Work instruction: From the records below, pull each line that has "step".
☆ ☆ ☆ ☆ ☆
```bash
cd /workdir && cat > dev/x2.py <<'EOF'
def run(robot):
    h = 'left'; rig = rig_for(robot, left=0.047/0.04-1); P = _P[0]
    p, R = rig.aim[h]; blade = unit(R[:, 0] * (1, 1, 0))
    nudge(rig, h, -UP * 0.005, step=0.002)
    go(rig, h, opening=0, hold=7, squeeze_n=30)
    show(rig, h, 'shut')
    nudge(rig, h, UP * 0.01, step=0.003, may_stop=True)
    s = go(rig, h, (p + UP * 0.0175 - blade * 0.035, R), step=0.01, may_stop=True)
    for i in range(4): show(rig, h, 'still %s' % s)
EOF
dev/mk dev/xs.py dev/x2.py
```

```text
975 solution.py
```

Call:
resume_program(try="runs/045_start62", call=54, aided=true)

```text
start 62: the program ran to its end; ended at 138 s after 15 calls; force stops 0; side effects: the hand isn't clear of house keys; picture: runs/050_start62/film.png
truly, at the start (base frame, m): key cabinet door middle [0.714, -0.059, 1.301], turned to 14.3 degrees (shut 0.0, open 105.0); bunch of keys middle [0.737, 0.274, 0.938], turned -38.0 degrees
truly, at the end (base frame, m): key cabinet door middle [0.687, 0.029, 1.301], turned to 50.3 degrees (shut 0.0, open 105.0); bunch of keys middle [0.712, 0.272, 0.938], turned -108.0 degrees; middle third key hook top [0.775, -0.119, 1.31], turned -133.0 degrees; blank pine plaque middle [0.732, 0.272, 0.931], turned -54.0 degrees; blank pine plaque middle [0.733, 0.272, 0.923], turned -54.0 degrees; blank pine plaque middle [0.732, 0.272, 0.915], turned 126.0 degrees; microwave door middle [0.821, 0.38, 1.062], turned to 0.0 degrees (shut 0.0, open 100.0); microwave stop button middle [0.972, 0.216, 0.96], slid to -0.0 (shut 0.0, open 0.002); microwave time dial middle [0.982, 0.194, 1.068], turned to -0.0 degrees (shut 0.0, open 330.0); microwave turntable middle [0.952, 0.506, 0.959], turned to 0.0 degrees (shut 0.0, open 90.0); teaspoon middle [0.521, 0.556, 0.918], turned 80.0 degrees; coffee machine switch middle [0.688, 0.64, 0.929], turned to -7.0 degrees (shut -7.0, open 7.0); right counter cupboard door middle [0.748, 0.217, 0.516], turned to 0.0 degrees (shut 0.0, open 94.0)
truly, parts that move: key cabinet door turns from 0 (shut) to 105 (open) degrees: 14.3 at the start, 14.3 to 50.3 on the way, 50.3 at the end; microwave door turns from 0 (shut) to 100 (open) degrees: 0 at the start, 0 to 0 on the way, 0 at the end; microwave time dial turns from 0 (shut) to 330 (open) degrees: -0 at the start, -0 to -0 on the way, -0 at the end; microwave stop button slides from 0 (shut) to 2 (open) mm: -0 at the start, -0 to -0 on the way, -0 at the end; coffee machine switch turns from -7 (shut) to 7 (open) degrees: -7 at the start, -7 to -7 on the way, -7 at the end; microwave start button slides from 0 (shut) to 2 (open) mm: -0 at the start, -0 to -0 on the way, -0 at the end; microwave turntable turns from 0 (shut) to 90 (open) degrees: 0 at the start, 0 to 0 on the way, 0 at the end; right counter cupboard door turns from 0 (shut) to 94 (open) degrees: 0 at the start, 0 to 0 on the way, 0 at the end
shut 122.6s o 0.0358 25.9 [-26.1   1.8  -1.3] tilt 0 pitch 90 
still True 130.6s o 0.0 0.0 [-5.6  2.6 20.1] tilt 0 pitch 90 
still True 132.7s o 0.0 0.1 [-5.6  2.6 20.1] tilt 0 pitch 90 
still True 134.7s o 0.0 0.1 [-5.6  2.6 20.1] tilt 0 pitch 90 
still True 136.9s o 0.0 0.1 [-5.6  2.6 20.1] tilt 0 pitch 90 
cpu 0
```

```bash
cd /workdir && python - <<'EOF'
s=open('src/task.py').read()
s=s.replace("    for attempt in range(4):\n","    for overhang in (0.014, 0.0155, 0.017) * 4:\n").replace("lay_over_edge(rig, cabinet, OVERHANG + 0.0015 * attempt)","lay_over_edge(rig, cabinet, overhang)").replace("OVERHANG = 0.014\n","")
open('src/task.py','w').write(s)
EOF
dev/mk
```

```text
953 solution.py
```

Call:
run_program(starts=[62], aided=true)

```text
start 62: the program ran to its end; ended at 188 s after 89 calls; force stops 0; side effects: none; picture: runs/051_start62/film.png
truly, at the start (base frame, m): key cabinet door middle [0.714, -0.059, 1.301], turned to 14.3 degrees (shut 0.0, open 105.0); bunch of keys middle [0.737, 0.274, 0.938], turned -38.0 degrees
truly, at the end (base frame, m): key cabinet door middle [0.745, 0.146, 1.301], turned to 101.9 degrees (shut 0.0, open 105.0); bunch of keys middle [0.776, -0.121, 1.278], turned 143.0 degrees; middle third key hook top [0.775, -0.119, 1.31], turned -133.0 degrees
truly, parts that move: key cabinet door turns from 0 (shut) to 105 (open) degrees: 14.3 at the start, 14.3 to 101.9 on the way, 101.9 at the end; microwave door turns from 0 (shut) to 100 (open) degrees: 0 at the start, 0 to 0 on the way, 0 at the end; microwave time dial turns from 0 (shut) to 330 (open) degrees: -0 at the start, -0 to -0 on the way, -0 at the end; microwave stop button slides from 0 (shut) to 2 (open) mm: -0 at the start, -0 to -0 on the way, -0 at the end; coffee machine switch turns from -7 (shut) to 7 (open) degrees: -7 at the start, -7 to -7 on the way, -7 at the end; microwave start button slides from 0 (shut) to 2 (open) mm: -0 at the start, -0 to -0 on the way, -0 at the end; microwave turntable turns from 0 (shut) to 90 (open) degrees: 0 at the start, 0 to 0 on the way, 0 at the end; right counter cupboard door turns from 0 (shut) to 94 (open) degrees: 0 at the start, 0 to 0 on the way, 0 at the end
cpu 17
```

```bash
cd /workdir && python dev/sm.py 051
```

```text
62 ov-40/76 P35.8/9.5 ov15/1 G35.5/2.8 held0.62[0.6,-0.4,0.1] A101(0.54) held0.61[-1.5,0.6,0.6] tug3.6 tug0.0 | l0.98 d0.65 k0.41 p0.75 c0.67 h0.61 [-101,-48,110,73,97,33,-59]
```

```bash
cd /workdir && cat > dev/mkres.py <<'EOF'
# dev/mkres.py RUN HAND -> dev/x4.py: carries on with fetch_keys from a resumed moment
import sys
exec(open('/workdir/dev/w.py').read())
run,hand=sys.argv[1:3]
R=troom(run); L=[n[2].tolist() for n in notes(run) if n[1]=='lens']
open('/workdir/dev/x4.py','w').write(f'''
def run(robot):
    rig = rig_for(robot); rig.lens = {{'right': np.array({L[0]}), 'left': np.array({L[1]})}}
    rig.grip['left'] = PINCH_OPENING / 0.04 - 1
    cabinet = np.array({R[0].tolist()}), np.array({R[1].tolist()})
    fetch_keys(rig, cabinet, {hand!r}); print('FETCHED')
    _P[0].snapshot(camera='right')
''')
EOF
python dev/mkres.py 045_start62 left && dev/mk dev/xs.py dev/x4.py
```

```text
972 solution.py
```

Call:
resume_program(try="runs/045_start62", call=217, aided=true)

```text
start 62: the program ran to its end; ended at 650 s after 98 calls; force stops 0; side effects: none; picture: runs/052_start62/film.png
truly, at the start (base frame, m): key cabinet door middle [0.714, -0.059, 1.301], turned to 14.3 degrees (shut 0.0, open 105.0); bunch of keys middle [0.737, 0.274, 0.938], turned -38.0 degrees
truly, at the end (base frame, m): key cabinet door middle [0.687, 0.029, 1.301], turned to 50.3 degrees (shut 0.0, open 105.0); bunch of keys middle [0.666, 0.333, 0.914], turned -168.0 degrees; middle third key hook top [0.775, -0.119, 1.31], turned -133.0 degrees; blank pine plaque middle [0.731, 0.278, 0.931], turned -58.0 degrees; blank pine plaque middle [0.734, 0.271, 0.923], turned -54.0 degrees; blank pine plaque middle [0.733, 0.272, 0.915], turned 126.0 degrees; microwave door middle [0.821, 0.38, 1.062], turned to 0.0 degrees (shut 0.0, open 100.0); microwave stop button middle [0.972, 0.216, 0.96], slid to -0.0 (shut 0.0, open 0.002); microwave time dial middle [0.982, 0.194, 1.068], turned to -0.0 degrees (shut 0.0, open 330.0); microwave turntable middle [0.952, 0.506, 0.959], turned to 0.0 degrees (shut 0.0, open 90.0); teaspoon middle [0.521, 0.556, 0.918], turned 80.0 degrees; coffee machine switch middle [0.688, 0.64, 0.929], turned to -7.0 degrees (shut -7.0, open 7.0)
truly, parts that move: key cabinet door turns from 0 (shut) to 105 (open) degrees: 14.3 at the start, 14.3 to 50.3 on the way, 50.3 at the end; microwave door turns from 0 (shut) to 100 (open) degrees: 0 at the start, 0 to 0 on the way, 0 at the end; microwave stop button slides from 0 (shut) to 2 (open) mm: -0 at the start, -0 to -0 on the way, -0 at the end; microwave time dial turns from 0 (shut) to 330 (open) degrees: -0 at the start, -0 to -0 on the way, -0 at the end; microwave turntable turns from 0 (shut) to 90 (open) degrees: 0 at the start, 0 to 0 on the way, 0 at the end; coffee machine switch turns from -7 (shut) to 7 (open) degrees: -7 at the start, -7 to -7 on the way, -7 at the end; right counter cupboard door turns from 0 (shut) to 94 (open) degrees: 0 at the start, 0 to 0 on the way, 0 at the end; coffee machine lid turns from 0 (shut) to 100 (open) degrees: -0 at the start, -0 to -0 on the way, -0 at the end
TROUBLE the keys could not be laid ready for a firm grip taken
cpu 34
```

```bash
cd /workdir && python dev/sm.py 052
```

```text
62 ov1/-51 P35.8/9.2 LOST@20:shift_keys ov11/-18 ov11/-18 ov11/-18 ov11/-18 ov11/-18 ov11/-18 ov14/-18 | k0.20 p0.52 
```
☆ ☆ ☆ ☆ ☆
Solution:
    nudge(rig, h, -UP * 0.005, step=0.002)
    nudge(rig, h, UP * 0.01, step=0.003, may_stop=True)
    s = go(rig, h, (p + UP * 0.0175 - blade * 0.035, R), step=0.01, may_stop=True)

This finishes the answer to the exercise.